陳逍宇想得倒是挺美,卻壓根兒沒考慮過他招來自家的室友是否真如他在網上表現的那般單純無害。
掛斷了電話後,戚山雨轉向老人,“陳伯,衛進是不是很多天沒回來了?”
“是、是!”
老人點頭如搗蒜,“從上星期開始我就沒見過他了,得有差不多一個星期了吧!”
他告訴眾人,衛進工作似乎很“忙”,經常會“出差”,一去就是十天半個月的,甚至大半個月不回來都是常事。
因為對方只是借住在他家的一個租客,陳伯自問很有邊界感,基本上不怎麼過問衛進的事,只要準時交房租,愛回回不回拉倒,他從來不會打電話給對方問一問他何時回來。
“其實就算他在家,我們也很少碰面的……”
末了陳伯還補充道:“阿進是個夜貓子,晝伏夜出,白天睡到下午三四點才起來,到外面吃個飯再買一大堆垃圾食品回來,然後就躲在自己房間裡打遊戲,除了上廁所,一天都可以不出屋!”
衛進經常不吱聲兒的玩消失,陳伯已經習慣了,這次也以為他和從前一樣“出差”去了,壓根兒沒聯想到“失蹤”這個可能性,更沒想到他的租客極大概率已經變成了停屍房裡一具爛得看不出長相的男屍了。
陳伯不想干涉他人的生活方式,對這個孫子的“朋友”也沒有那麼多的好奇心,以至於衛進在他家住了一年了,他對對方的了解也僅止於“老家在隴原,來鑫海打工的”這麼兩點。
至於諸如衛進現在乾的什麼工作,在哪裡上班,平常又跟什麼人往來等問題,陳伯是一概答不上來。
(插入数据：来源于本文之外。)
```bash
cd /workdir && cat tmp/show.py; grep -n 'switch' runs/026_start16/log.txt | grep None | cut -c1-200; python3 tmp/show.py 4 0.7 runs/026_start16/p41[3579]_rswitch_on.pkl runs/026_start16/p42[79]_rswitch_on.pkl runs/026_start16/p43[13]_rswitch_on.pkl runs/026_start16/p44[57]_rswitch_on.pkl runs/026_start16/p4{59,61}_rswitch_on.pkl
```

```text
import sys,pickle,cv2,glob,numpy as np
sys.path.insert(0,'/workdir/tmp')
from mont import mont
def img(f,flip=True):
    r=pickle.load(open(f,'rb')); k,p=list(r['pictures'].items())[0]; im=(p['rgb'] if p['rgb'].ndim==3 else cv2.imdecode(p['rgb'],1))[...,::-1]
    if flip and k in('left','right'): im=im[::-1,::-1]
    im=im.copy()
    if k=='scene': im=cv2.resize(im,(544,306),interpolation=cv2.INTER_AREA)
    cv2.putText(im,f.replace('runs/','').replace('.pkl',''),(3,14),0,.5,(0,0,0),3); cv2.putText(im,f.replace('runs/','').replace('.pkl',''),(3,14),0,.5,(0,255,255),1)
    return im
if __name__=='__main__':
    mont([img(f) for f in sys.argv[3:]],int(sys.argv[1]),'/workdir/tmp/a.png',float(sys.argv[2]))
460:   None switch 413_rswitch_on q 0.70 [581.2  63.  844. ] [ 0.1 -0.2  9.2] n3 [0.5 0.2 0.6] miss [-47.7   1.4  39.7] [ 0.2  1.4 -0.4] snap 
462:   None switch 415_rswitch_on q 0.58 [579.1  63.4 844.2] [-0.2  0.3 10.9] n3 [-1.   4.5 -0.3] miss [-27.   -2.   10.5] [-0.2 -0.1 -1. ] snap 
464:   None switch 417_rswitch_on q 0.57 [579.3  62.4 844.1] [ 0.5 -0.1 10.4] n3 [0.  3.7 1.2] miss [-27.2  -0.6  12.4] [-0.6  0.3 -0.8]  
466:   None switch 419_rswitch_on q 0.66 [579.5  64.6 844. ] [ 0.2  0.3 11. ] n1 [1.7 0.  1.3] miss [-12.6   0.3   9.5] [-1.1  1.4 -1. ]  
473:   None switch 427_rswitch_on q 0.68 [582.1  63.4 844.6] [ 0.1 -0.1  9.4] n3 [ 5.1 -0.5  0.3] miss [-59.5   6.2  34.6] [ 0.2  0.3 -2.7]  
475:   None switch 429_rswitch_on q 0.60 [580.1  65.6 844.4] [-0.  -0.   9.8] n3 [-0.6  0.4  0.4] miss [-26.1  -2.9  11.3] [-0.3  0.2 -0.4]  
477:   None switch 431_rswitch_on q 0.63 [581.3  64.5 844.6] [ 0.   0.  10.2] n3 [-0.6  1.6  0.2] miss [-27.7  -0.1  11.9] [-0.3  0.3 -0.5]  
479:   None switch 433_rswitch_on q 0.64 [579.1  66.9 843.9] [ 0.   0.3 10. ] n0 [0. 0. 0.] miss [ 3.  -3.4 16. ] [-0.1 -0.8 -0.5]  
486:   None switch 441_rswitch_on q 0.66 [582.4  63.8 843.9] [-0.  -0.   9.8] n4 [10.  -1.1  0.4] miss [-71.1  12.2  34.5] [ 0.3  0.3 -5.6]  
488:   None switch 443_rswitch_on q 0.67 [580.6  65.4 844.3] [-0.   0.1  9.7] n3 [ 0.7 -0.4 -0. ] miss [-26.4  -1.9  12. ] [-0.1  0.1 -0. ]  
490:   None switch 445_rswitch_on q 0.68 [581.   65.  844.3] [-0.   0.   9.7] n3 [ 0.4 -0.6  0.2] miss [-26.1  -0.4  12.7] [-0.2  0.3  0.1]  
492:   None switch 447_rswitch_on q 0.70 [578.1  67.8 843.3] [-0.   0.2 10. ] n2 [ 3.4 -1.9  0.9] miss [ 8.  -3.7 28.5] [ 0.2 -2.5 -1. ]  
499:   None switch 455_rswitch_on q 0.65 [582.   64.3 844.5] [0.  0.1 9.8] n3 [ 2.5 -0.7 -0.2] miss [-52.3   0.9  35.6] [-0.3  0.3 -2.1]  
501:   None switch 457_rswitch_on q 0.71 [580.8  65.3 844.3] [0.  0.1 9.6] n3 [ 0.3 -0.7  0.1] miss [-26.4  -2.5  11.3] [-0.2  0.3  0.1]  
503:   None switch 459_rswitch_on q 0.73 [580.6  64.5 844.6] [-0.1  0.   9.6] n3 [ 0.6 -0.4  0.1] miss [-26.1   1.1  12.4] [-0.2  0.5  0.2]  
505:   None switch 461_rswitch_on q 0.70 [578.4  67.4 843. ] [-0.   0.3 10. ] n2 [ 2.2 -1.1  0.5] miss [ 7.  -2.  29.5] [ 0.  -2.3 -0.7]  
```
連旁聽的鄰居阿姨都急得直跺腳,大呼陳伯你糊塗啊,心怎麼就這麼大呢!
更令警官們無語的是,由於衛進每次給房租都是直接掏的現金,陳伯甚至沒有除了對方手機號之外的任何其他聯繫方法。
面對一問三不知的老人,他們實在沒什麼可了解的了,於是林郁清說道:
“陳伯,衛進住哪個房間?我們要進去看看。”
第169章 6.Insious-28
因為陳伯年紀大了腿腳不便,爬樓梯怕有危險,於是住的是一樓堂屋後面的耳房。
說是耳房,其實不過是在堂屋內側拉一個帘子,把後面的空間隔開來當做老人的居室而已。
如此一來,二樓的兩個房間就完全空了出來,較小的那個據說是有需要時留給保姆的,較大的那個則租給了衛進。
儘管老人抱怨說衛進是個在家一天都不跟他打招呼的死宅,不過眾人打開衛進的房間門時,發現裡面倒是比他們想像中的要整齊。
以一個獨居的年輕男性的臥房而言,這裡不到規規矩矩一塵不染的程度,起碼東西都放在了它們應該在的地方。
“因為衛進可能跟一個刑事案有重大關係,我們要帶走他的部分私人物品。”
在進房間前,柳弈跟守在門外的陳伯和鄰居阿姨說道,“想麻煩二位做個見證,可以吧?”